Sur le plan purement histologique, les diagnostics différentiels sans corrélation au contexte clinique peuvent être nombreux :

- Une infection herpétique (herpès, varicelle) devant la nécrose épidermique - l’absence d’effet cytopathogène, de dyskératose, d’acantholyse va à l’encontre de ce diagnostic. L’immunohistochimie anti-herpès 1 et 2 peut être utile dans les formes atypiques.

- Un lupus érythémateux chronique dans une forme bulleuse : on recherchera une atrophie épidermique, un épaississement de la lame basale, un infiltrat lichénoïde, des apopto-nécroses kératinocytaires, une dédifférenciation et une vacuolisation des kératinocytes basaux, la présence de mucine dermique alcianophile, une prépondérance de cellules dendritiques plasmacytoïdes CD123+.

L’immunofluorescence directe peut mettre en évidence des dépots granuleux principalement constitués d’IgG sur la lame basale (bande lupique).

- Une réaction médicamenteuse : infiltrat lichénoïde, lésions bulleuses et images de nécrose épidermique. L’infiltrat lymphocytaire est généralement plus péri-vasculaire, de topographie superficielle et profonde et peut être associé à des polynucléaires éosinophiles. Les aspects histologiques des réactions médicamenteuses sont extrêmement polymorphes et peuvent mimer de nombreuses pathologies.
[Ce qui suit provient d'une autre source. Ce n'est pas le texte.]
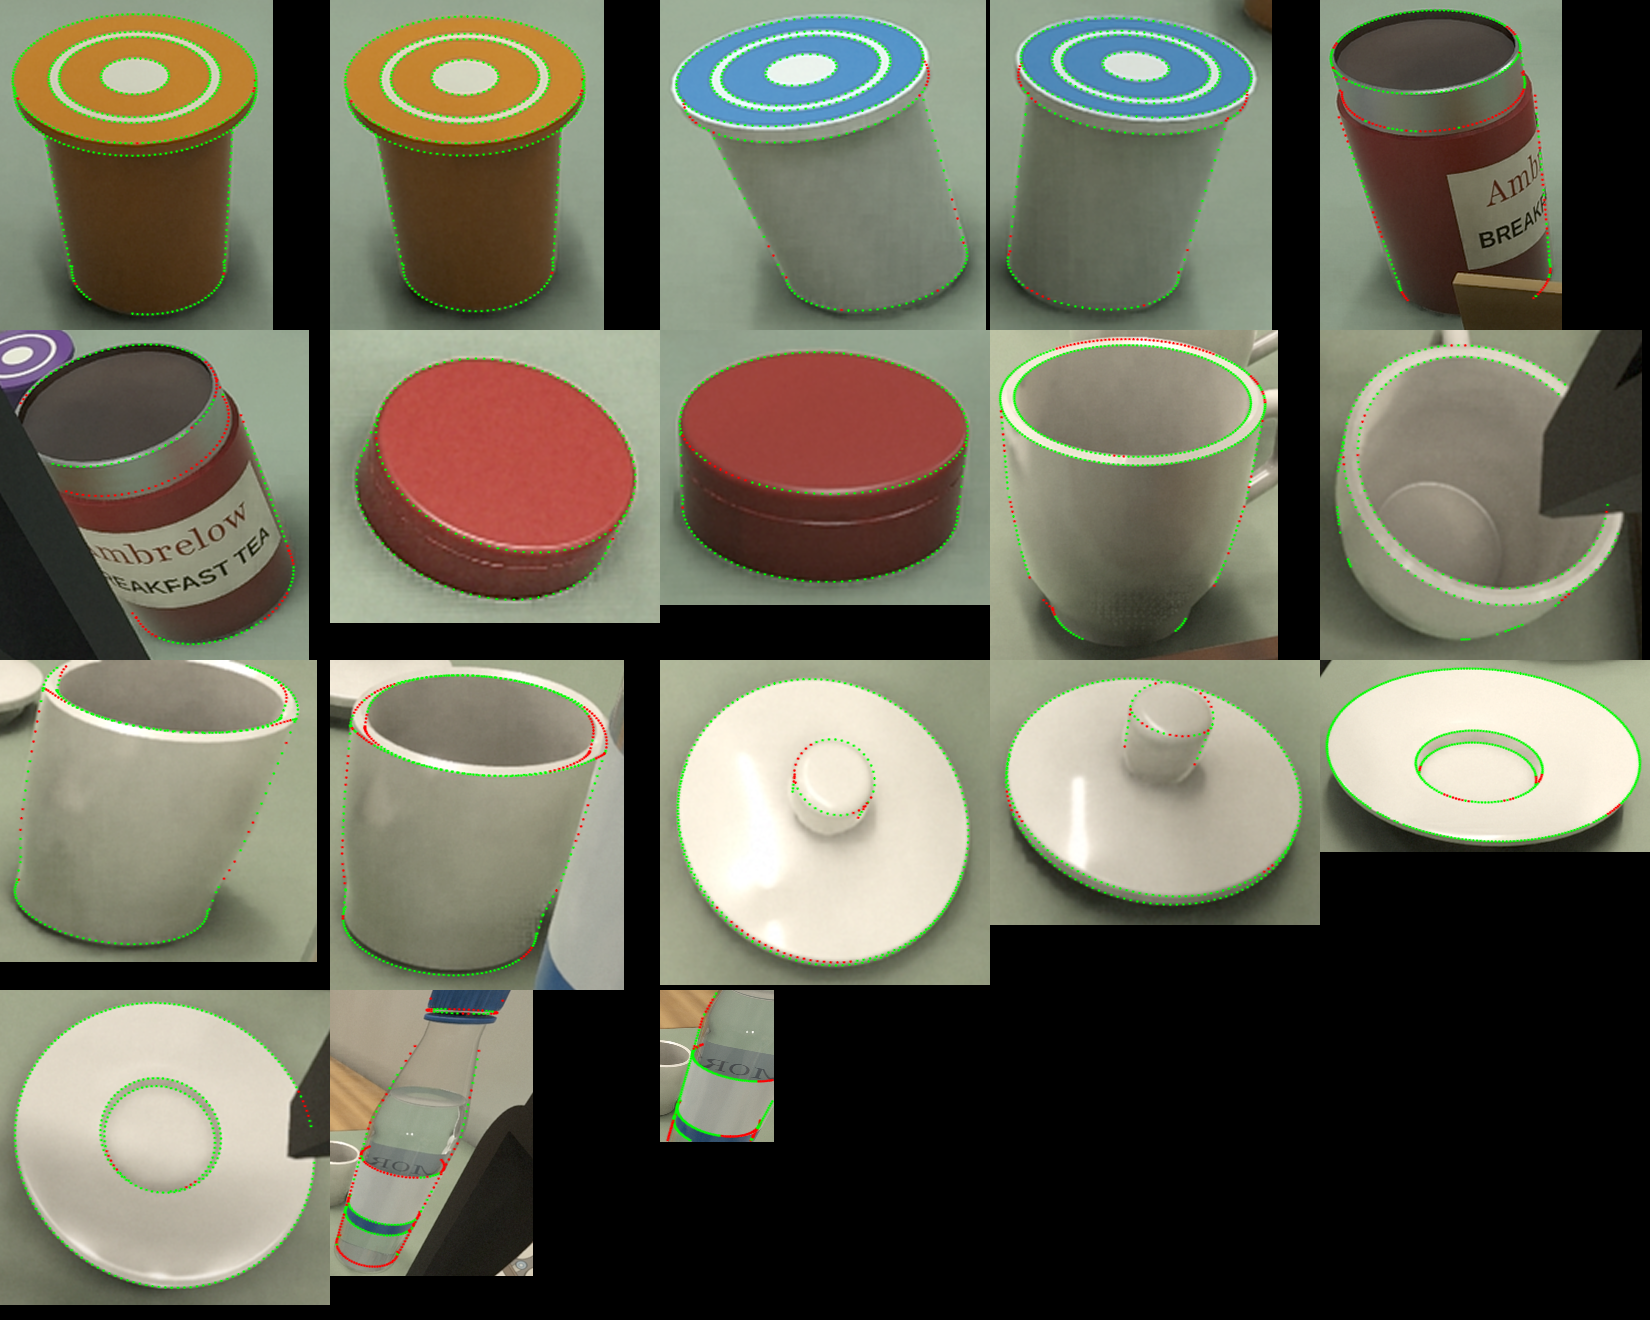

Ce diagnostic repose nécessairement sur une confrontation anatomoclinique.

- Une dermatose bulleuse héréditaire ou auto-immune : clivage intra- ou sous épidermique, sans nécrose kératinocytaire. L’immunofluoresence directe est une aide diagnostique précieuse.

- Une porphyrie cutanée tardive : bulle sous épidermique, élastose solaire, absence d’infiltrat inflammatoire, absence de nécrose épidermique, dépôts hyalins réagissant à la réaction au PAS dans la paroi des capillaires, également mis en évidence par l’immunofluorescence directe : manchon périvasculaire dans le derme superficiel.

- Une piqure d’arthropode : souvent très riche en polynucléaires éosinophiles, elle peut être difficile à distinguer sur le plan purement histologique d’une lésion d’HV hormis si l’on réalise une hybridation EBER.

- Une lucite estivale bénigne & lucite polymorphe : œdème du derme superficiel et infiltrat lymphocytaire pur, périvasculaire, superficiel & profond, sans nécrose épidermique

- Un eczéma bulleux : spongiose marquée, hyperparakératose, absence de nécrose épidermique, hypergranulose.

L’hybridation in situ EBER est négative dans toutes ces pathologies différentielles ce qui constitue la clé du diagnostic : les données anatomopathologiques devront toujours être confrontées et discutées avec les dermatologues pour établir un diagnostic intégré.

3.1.4. Traitement

Il n’existe actuellement pas de consensus dans le traitement des hydroa vacciniformes.

La prophylaxie passe de manière intuitive par l’éviction et la protection solaire (crème solaire à fort indice UV, limitation des expositions, port de lunettes et de chapeau). Il peut être proposé une supplémentation en vitamine A (β-carotène). La photothérapie prophylactique a montré des résultats variables4. D’autres options thérapeutiques sont représentées par les antipaludéens de synthèse et les antiviraux. Ces deux traitements pouvant être associés chez un même patient.